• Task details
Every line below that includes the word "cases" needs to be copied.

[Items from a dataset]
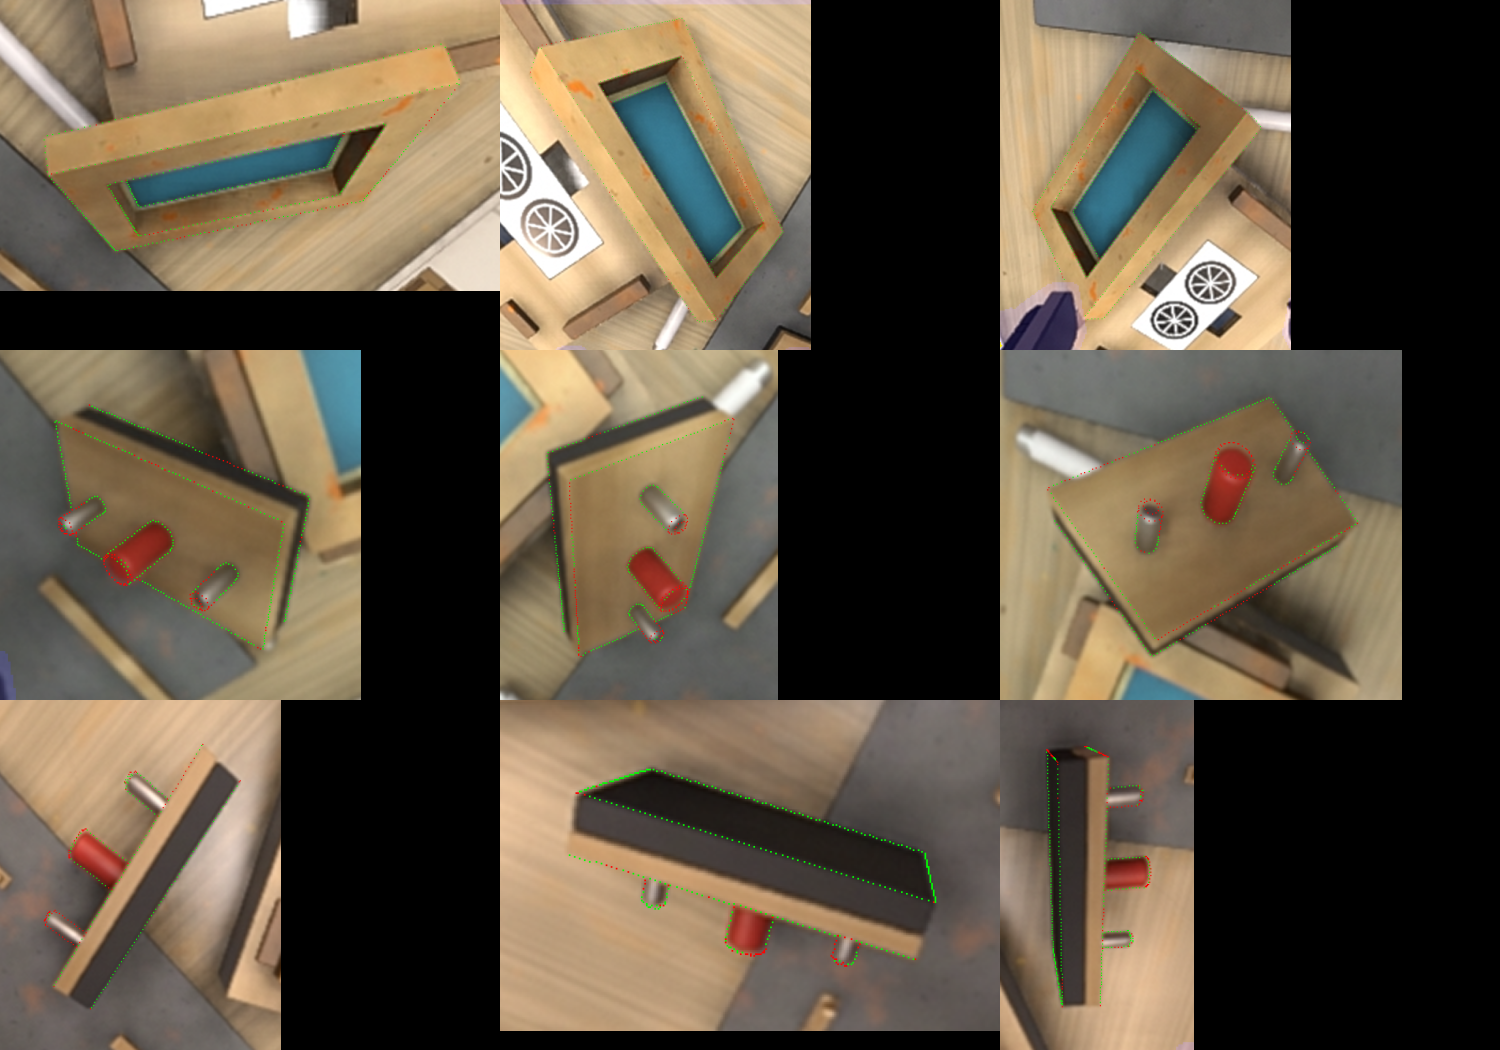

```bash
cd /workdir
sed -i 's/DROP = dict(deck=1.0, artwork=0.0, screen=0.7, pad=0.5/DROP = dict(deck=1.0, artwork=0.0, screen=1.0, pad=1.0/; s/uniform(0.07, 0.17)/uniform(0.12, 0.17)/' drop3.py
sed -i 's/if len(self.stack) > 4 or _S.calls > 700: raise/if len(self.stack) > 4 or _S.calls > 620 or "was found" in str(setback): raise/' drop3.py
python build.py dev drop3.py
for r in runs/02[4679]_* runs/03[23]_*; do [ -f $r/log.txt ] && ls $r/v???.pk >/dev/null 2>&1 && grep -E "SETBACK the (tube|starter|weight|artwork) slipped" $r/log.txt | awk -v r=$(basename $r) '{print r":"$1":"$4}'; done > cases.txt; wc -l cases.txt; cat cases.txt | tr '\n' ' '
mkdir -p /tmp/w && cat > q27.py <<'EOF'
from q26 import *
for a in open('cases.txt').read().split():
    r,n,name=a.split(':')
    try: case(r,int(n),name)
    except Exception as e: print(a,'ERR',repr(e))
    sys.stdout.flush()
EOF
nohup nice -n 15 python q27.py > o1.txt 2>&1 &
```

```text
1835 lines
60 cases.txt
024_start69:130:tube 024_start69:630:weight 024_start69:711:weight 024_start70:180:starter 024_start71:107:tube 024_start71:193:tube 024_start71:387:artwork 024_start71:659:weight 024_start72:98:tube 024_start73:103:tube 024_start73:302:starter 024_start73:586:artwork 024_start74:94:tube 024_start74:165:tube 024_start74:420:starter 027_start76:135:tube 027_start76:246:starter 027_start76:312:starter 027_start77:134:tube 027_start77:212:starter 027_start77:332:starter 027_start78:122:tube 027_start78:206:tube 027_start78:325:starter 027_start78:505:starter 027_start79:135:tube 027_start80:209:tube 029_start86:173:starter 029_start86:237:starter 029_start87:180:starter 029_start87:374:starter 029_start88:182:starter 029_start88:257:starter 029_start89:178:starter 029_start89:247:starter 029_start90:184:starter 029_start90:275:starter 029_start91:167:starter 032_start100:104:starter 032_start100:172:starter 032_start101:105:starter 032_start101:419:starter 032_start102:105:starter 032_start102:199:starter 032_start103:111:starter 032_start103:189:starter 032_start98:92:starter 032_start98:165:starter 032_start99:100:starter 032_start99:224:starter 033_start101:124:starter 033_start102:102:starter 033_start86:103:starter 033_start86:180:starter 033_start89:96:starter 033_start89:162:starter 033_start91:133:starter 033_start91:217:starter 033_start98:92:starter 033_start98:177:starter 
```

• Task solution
for r in runs/02[4679]_* runs/03[23]_*; do [ -f $r/log.txt ] && ls $r/v???.pk >/dev/null 2>&1 && grep -E "SETBACK the (tube|starter|weight|artwork) slipped" $r/log.txt | awk -v r=$(basename $r) '{print r":"$1":"$4}'; done > cases.txt; wc -l cases.txt; cat cases.txt | tr '\n' ' '
for a in open('cases.txt').read().split():
60 cases.txt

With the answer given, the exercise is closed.